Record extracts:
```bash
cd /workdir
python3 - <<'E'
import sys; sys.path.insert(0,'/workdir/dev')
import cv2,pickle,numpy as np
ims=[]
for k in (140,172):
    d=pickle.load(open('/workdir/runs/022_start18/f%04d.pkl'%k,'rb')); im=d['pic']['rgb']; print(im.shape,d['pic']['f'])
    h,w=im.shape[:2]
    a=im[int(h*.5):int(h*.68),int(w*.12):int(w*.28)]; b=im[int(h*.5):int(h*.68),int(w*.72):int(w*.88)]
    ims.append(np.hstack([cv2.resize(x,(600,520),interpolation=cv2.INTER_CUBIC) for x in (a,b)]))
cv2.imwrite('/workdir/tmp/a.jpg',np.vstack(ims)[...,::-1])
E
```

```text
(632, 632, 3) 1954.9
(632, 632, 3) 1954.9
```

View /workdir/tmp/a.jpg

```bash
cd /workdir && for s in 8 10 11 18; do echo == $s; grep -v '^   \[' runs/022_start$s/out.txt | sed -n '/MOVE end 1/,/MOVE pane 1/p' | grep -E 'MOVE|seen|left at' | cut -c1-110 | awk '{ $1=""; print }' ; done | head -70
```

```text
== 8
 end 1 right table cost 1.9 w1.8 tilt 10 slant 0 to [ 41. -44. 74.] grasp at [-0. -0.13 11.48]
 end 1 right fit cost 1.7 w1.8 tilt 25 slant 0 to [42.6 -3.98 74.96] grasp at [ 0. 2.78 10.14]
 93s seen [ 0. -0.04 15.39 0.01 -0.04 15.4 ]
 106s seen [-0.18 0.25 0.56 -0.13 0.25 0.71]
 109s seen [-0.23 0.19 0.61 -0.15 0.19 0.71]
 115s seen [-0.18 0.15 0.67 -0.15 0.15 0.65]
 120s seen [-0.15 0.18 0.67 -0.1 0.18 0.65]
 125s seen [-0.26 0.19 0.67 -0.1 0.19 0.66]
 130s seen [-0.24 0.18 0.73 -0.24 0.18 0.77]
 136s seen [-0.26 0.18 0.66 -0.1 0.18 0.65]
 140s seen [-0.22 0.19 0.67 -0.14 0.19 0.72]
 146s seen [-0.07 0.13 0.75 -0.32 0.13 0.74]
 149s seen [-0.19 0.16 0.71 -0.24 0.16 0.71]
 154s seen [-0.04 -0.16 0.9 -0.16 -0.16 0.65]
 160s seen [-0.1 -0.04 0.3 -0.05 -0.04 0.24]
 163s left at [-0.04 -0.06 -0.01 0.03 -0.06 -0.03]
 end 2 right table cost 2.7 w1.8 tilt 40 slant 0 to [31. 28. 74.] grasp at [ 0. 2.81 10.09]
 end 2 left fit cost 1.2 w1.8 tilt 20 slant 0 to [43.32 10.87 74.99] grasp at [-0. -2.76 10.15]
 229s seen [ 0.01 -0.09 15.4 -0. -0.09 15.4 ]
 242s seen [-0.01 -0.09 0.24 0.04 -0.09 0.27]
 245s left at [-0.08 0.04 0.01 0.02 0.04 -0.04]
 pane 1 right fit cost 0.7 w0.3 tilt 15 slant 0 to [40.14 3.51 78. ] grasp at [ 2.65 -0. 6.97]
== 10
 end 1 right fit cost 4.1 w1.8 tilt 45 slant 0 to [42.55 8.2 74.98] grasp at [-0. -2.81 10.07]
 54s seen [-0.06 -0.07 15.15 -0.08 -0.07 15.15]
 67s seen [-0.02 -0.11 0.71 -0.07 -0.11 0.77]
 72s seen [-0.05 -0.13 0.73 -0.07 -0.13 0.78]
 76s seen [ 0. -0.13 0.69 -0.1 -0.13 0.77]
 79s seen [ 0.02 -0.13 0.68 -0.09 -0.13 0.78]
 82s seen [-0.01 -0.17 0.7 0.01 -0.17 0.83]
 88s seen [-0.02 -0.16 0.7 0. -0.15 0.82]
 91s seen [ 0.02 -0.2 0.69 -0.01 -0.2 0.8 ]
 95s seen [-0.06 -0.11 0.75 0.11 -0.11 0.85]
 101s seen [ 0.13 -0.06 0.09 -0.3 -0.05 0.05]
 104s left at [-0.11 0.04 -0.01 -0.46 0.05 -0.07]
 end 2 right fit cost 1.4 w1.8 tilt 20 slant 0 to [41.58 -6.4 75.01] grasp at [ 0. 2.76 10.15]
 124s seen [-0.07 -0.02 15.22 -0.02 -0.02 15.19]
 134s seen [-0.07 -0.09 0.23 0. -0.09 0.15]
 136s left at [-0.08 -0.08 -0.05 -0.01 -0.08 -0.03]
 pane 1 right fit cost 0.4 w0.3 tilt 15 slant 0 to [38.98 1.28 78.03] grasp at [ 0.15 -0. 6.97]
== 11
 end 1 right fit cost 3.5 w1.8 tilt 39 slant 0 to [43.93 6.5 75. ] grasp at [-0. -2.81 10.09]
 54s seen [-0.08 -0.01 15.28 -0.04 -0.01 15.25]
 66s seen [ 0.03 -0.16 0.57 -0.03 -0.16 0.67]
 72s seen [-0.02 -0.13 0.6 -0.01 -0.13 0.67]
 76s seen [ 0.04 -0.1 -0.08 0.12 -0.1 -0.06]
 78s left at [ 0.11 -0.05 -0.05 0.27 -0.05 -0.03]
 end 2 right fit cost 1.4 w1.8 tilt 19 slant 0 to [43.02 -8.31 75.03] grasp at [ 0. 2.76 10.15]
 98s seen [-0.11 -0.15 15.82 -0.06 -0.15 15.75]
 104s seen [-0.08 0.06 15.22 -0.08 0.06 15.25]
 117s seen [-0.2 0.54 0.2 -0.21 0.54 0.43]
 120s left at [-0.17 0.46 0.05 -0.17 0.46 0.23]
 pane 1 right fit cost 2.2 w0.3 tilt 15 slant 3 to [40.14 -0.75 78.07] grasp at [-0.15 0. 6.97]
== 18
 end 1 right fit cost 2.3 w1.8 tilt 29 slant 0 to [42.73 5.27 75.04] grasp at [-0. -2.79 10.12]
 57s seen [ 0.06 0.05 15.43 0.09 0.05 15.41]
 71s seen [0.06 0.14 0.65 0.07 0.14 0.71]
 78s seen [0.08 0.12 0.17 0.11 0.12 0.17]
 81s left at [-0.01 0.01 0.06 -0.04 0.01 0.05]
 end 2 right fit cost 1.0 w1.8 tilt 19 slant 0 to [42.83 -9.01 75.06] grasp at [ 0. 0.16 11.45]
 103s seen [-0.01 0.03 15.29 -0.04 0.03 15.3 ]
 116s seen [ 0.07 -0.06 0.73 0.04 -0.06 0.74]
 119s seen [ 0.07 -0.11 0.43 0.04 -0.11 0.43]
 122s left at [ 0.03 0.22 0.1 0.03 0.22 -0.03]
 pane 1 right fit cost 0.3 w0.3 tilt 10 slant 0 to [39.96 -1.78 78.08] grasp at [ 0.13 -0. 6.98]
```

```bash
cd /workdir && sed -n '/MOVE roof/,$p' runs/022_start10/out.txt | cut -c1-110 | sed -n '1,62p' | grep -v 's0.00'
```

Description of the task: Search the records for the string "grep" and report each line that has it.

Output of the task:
cd /workdir && for s in 8 10 11 18; do echo == $s; grep -v '^   \[' runs/022_start$s/out.txt | sed -n '/MOVE end 1/,/MOVE pane 1/p' | grep -E 'MOVE|seen|left at' | cut -c1-110 | awk '{ $1=""; print }' ; done | head -70
cd /workdir && sed -n '/MOVE roof/,$p' runs/022_start10/out.txt | cut -c1-110 | sed -n '1,62p' | grep -v 's0.00'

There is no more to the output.